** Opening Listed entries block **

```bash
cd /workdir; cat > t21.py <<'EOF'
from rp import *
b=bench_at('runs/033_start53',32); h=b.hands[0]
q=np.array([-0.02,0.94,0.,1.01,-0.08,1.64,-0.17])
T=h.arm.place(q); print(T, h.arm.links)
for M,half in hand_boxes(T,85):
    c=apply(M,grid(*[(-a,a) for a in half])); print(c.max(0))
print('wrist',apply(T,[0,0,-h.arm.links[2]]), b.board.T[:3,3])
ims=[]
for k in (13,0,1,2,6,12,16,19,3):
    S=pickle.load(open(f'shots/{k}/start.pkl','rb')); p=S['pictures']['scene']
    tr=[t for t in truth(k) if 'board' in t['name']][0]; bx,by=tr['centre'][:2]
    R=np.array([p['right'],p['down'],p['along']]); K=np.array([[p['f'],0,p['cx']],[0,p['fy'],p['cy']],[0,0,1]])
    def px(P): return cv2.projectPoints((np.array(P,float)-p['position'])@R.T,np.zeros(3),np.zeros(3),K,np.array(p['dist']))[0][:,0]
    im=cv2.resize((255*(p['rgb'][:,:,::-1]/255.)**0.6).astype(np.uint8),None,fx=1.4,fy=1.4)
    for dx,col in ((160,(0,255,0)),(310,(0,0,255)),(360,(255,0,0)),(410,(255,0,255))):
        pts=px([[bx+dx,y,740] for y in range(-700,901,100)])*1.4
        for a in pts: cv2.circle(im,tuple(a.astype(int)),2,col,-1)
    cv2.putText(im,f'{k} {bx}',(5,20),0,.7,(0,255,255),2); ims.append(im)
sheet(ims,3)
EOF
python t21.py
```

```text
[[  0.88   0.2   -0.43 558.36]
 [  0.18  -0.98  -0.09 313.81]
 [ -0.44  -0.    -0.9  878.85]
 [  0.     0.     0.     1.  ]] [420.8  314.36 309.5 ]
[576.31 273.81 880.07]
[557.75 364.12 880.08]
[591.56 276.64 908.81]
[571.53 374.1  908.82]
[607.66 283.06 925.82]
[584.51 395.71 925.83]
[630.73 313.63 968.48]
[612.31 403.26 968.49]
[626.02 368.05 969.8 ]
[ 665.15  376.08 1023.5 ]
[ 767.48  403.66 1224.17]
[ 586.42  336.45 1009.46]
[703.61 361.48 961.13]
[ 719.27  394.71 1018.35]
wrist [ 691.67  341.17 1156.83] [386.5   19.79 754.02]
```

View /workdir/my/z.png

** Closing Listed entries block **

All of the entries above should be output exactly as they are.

```bash
cd /workdir; cat > t21.py <<'EOF'
from rp import *
b=bench_at('runs/033_start53',32); h=b.hands[0]
q=np.array([-0.02,0.94,0.,1.01,-0.08,1.64,-0.17])
T=h.arm.place(q); print(T, h.arm.links)
for M,half in hand_boxes(T,85):
    c=apply(M,grid(*[(-a,a) for a in half])); print(c.max(0))
print('wrist',apply(T,[0,0,-h.arm.links[2]]), b.board.T[:3,3])
ims=[]
for k in (13,0,1,2,6,12,16,19,3):
    S=pickle.load(open(f'shots/{k}/start.pkl','rb')); p=S['pictures']['scene']
    tr=[t for t in truth(k) if 'board' in t['name']][0]; bx,by=tr['centre'][:2]
    R=np.array([p['right'],p['down'],p['along']]); K=np.array([[p['f'],0,p['cx']],[0,p['fy'],p['cy']],[0,0,1]])
    def px(P): return cv2.projectPoints((np.array(P,float)-p['position'])@R.T,np.zeros(3),np.zeros(3),K,np.array(p['dist']))[0][:,0]
    im=cv2.resize((255*(p['rgb'][:,:,::-1]/255.)**0.6).astype(np.uint8),None,fx=1.4,fy=1.4)
    for dx,col in ((160,(0,255,0)),(310,(0,0,255)),(360,(255,0,0)),(410,(255,0,255))):
        pts=px([[bx+dx,y,740] for y in range(-700,901,100)])*1.4
        for a in pts: cv2.circle(im,tuple(a.astype(int)),2,col,-1)
    cv2.putText(im,f'{k} {bx}',(5,20),0,.7,(0,255,255),2); ims.append(im)
sheet(ims,3)
EOF
python t21.py
```

```text
[[  0.88   0.2   -0.43 558.36]
 [  0.18  -0.98  -0.09 313.81]
 [ -0.44  -0.    -0.9  878.85]
 [  0.     0.     0.     1.  ]] [420.8  314.36 309.5 ]
[576.31 273.81 880.07]
[557.75 364.12 880.08]
[591.56 276.64 908.81]
[571.53 374.1  908.82]
[607.66 283.06 925.82]
[584.51 395.71 925.83]
[630.73 313.63 968.48]
[612.31 403.26 968.49]
[626.02 368.05 969.8 ]
[ 665.15  376.08 1023.5 ]
[ 767.48  403.66 1224.17]
[ 586.42  336.45 1009.46]
[703.61 361.48 961.13]
[ 719.27  394.71 1018.35]
wrist [ 691.67  341.17 1156.83] [386.5   19.79 754.02]
```

View /workdir/my/z.png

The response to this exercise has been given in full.